Des manifestants pour une ville ouverte à tous à Genève. [Salvatore Di Nolfi - Keystone]
Des manifestants pour une ville ouverte à tous à Genève. [Salvatore Di Nolfi - Keystone]
Quelque 2000 personnes ont manifesté samedi après-midi à Genève pour une ville ouverte à tous. Elles ont dénoncé la spéculation immobilière, l'embourgeoisement du centre-ville, l'absence de lieux alternatifs mais aussi l'exclusion des migrants.

Plus de 30 organisations ont appelé à manifester. "Cette ville nous est enlevée peu à peu", a déclaré Pablo Cruchon, secrétaire général de Solidarités, avant le départ du cortège. Et de mettre en cause les logiques spéculatives et la répression de l'Etat.
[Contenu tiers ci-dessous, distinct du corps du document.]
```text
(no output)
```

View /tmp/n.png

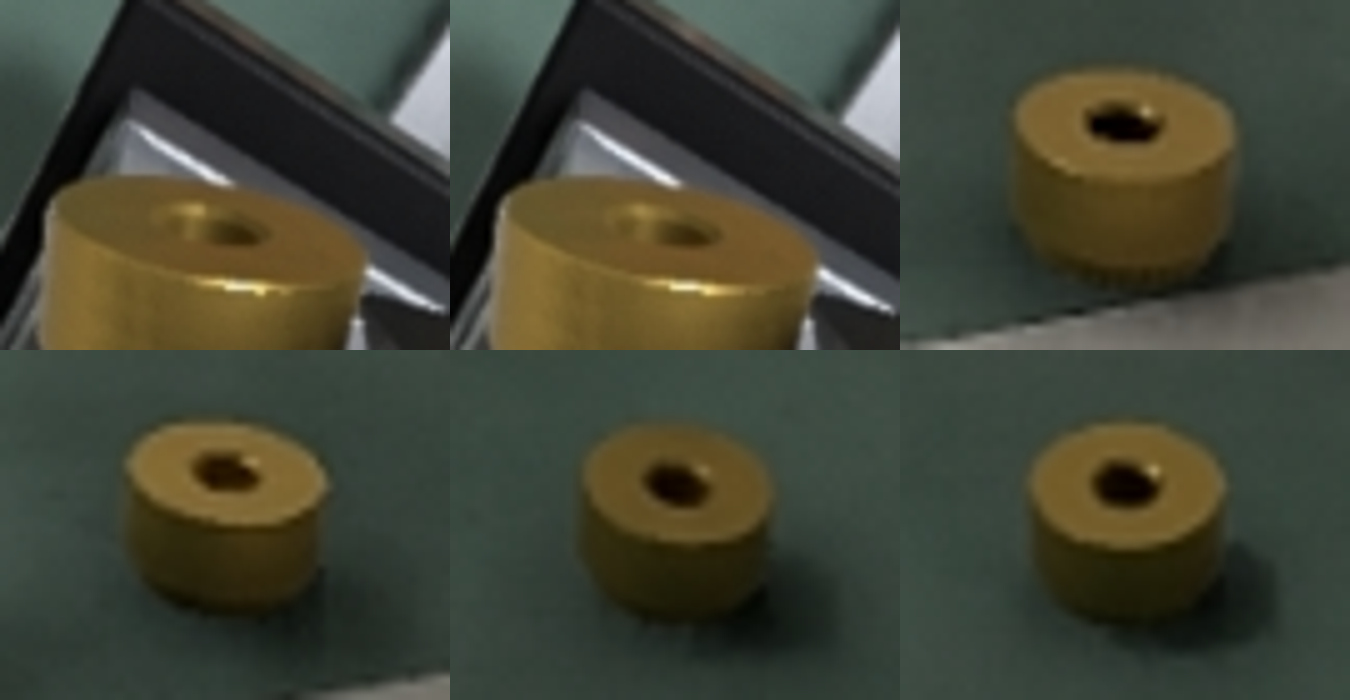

Selon lui, le combat pour se réapproprier la ville passe par la contestation de la propriété privée et l'occupation d'un maximum de lieux.

Fumigènes de couleur

Très compact et bruyant, le cortège est parti de la rue du Mont-Blanc pour rejoindre le centre alternatif de l'Usine. De nombreux jeunes y ont pris part, surtout en tête où ils étaient habillés en noir, une partie du visage cachée par un foulard. Des fumigènes de couleur ont été allumés pendant tout le parcours.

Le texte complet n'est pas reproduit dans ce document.